According to the docs, AWS SES has some requirements on what is an allowable MAIL FROM domain:
The subdomain you use for your MAIL FROM domain has to meet the following requirements:
The MAIL FROM domain has to be a subdomain of the verified identity (email address or domain) that you send email from. For example, mail.example.com is a valid MAIL FROM domain for the domain example.com.
The MAIL FROM domain shouldn’t be a domain that you send email from. If you have to use the MAIL FROM domain in a From address, either disable email feedback forwarding and receive your bounces through Amazon SNS notifications, or ensure that your MAIL FROM domain is not the destination for feedback forwarding. To determine the destination of email forwarding feedback, see Email feedback forwarding destination.
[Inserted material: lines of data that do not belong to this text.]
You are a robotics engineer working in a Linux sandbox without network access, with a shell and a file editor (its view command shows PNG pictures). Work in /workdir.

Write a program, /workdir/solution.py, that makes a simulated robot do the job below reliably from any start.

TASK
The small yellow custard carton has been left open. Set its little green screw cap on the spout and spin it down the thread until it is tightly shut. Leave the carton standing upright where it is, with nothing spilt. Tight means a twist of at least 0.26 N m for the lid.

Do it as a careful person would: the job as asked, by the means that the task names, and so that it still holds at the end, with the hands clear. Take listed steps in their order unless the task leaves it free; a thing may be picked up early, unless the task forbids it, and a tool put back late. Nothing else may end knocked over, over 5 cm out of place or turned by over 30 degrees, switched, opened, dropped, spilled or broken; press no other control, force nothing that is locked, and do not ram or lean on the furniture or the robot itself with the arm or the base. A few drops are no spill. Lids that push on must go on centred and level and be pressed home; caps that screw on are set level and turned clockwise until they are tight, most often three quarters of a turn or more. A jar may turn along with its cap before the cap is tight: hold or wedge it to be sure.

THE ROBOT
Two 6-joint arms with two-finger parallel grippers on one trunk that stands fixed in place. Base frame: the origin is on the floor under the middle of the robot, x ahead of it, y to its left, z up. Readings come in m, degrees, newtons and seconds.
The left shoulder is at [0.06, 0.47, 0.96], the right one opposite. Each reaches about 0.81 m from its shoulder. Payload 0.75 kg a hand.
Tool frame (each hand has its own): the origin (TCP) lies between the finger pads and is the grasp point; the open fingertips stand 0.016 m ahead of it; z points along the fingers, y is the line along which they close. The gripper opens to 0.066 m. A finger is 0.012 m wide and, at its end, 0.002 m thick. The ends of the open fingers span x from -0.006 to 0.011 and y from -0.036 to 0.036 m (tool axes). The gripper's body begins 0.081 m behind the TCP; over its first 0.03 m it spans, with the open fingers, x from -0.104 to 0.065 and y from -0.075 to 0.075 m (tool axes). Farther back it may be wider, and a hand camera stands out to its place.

The MAIL FROM domain shouldn’t be a domain that you use to receive email.
What is the reason for these requirements? Is this a general rule for all email services or just an AWS SES thing? In particular, I currently have my DNS SPF/DKIM/DMARC records set up so that I can send from both AWS SES and Google Workspace (formerly G Suite). For example, my current outbound emails from Google Workspace would have a "MAIL FROM" header of [email protected] which is the identical value for the "From" header. Does this cause problems?
This is a normal setup for both transactional and marketing email, and other providers who handle such email will also have similar requirements. The point is primarily to isolate email reputation for this stream of mail from that of your domain. People will mark your email as spam despite having knowingly signed up to receive it, and you really do not want this to affect email for your domain name.